No, this isn’t about The Holocaust (capital H) but about something more gradual, systemic, and pernicious.
Georgia is about to execute Troy Davis. He was convicted of killing a cop. There are irregularities in the case, namely a majority of “witnesses” have since recanted their testimony. The rest of the evidence is circumstantial at best, but the state of Georgia is going to kill him anyway. He was tried, found guilty, sentenced, and his last appeal was denied.
I have a simple, unsentimental reason for opposing the death penalty. You can’t take it back.
Here is a list of the people exonerated from Death Row since 1973. From the late 80s on, DNA has become an important factor, but it is a relatively minor one. Chief factors include witness recantation, capture of the “real” perpetrator, or review of the trial and findings that the State had done a shabby job.
I do not have a problem with the idea that some people may deserve to die. Life, in and of itself, is not sacred to me. It simply is. And we make choices, some of them bad, and decisions get made that have consequences, and people should be held accountable for their actions.
If I walk into my home and find someone there, uninvited, who is raping my wife, has killed my dog, and will likely kill my wife when he’s finished, and I can do so, I will kill him. I have no moral qualms about that, nor any question about my right to do so. (Yes, I will probably have to go to counseling afterward, because the taking of a life under any circumstances is a Big Deal.)
But if I come home and find my dog and wife dead already and a month later someone is arrested for it, tried, and convicted of the crime, I do not want him to receive the death penalty. Maybe that sounds perverse, but it comes down to two simple caveats: the State tries and convicts innocent people all the time and I do not have 100% confidence that they can do better and if I can’t be 100% sure, I don’t want someone being sure on my behalf, not in something as final as this.
But secondly, I don’t want the State to wield that power. Certainly it can be argued that certain crimes are so bad that only death may be proper, but laws change and the crimes under which death is dealt can be determined by politics as much as by justice. I want the State barred from applying that penalty in all cases because I do not trust that only those crimes with which I may have sympathy will receive it.
In short, basically, if I catch the son-of-a-bitch doing the crime and put him down, that’s fine. After the fact, I will settle for incarceration because I do not want the State to have the power of life and death, especially since they do not use it fairly, nor is the system sufficient to guarantee they kill only the criminal. Obviously they do not.
By the same token, I do not have the right to go on my own hunt for someone with the view to exact vengeance. If the State can’t get it right, how can I? If I miss the chance by not being there when it is done, I can’t recover it and acting on my own is as bad as the State screwing up.

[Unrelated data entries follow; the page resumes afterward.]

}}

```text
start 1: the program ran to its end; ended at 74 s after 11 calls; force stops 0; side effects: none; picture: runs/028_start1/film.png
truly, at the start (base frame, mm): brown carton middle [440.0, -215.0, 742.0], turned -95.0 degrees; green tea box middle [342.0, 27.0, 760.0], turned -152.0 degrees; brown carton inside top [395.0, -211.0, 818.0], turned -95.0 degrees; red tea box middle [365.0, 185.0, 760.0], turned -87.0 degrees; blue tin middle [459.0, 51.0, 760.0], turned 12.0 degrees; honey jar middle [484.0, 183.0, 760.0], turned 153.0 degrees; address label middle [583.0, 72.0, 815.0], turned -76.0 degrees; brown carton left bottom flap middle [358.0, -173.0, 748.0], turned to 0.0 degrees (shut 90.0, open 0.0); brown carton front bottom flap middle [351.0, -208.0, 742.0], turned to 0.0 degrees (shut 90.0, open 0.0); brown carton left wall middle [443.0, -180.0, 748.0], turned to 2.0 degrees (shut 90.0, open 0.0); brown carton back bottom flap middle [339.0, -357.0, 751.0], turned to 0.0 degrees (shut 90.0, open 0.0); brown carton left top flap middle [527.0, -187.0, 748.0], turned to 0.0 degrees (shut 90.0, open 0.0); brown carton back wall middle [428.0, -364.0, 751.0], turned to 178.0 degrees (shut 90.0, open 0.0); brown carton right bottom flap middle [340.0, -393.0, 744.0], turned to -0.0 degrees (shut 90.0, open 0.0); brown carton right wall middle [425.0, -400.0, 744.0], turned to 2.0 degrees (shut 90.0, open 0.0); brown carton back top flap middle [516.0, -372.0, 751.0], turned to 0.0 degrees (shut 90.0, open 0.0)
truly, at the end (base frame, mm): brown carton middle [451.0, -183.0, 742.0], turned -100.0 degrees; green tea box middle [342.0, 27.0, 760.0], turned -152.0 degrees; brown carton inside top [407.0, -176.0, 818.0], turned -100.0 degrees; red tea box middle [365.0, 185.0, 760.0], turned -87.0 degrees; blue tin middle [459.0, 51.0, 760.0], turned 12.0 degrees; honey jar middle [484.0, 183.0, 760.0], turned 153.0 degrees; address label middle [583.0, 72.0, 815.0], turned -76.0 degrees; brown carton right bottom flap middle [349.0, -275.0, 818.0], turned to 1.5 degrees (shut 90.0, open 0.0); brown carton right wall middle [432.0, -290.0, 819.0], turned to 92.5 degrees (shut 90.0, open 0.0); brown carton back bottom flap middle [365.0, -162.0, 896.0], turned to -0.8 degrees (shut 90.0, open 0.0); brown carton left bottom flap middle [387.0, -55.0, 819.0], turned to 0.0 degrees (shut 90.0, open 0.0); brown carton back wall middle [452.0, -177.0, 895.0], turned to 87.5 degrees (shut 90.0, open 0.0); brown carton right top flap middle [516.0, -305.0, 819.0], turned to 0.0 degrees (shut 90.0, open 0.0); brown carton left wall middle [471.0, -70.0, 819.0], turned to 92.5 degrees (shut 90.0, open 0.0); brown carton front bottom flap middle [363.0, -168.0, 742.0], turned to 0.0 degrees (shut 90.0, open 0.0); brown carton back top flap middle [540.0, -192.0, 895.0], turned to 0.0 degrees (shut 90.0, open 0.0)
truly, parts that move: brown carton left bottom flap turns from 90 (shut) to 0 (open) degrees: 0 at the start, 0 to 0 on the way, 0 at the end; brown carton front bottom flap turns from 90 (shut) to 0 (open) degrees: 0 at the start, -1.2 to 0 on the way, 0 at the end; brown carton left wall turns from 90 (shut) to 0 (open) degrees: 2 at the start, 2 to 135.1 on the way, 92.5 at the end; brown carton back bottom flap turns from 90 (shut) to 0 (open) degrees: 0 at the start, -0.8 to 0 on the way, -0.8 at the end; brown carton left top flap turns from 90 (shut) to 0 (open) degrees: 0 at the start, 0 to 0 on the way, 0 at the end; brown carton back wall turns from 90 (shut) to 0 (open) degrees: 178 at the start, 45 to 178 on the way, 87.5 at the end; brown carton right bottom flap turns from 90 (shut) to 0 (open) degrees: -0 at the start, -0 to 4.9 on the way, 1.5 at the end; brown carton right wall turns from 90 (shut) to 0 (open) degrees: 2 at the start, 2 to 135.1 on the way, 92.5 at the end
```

There are countries where the death penalty is used for adultery or blasphemy. No, we don’t do that here. But we do have it for treason, and that, it seems to me, is rife for misapplication. Society changes, politics is fickle. We don’t kill people for having sex out of wedlock or cursing or suggesting certain ideas aren’t true. Today. I’d rather we begin to accept as a principle that the death penalty is never appropriate and find some other way to deal with our urge for vengeance—because that’s all it really is. We’ve killed a lot of innocent people with it because we were angry. Not just. Angry.
And you can’t take it back if you find out you had the wrong guy.